I have signed up for a large number of newsletter subscriptions to my
Hotmail account. Around Christmas, something happened so only 20-25% get
through. I have started a second Hotmail account with those I recall subscribing
to, and they are delivered to the second account. I access three different computers
and have the same results. Just prior to Easter, the account clicked and they
were all delivered. On April 7th or 8th, the deliveries stopped again. I love
to enter giveaways and so several years of connections to gfc, fb, tw, pin,
circles, stumble, blogfrog are included in the problem. Starting over would
be a nightmare. I am sure it has to be something on the Microsoft end as it
flicks on and off at will. It is not just a filtering issue, as the
newsletters are delivered to a second account, which doesn’t connect to those
other services. Is it possible they have a subscription limit? Also, friends
with low usage are having similar problems.

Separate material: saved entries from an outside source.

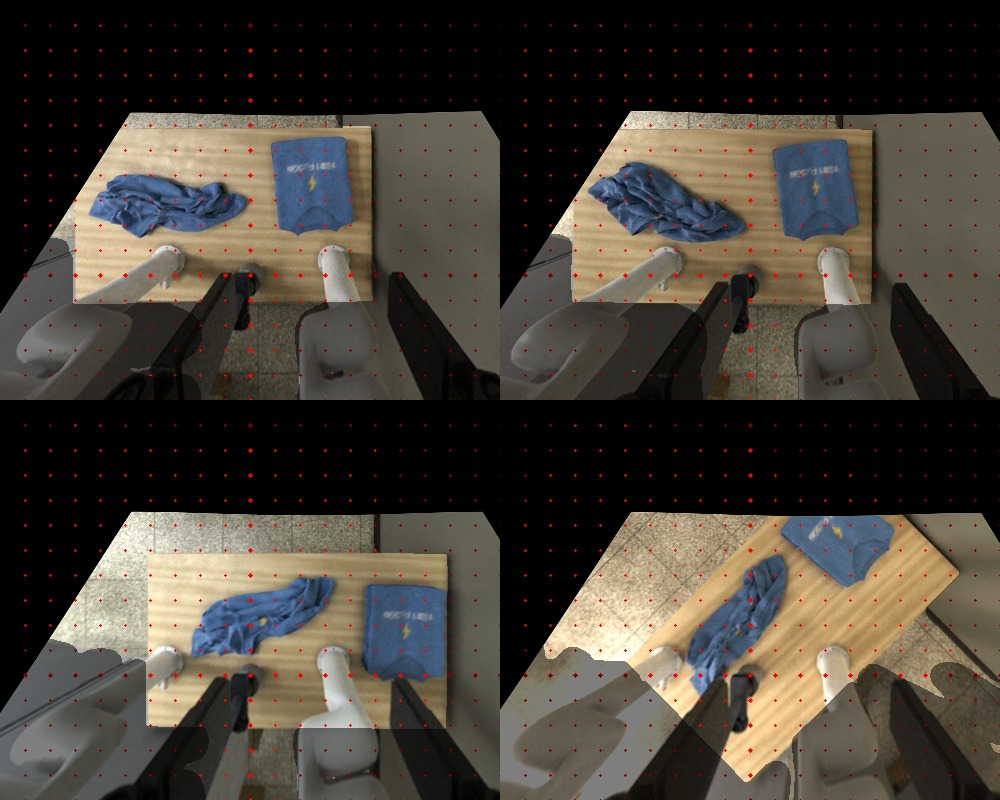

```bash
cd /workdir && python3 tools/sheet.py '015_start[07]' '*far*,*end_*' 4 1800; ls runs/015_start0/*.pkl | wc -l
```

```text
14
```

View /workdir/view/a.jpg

What you and your friends are experiencing is nothing more than spam
filtering.

Even though you signed up for them, newsletters – and for that matter any
legitimate email – can still get filtered as spam for a variety of
reasons.

And it’s certainly not just Hotmail. All email services are scrambling to
fight spam as much as they can. It’s an incredibly complex issue without a
simple solution.

I’ll review a few of the reasons, but first, I’ll suggest what actions you
and your friend should take.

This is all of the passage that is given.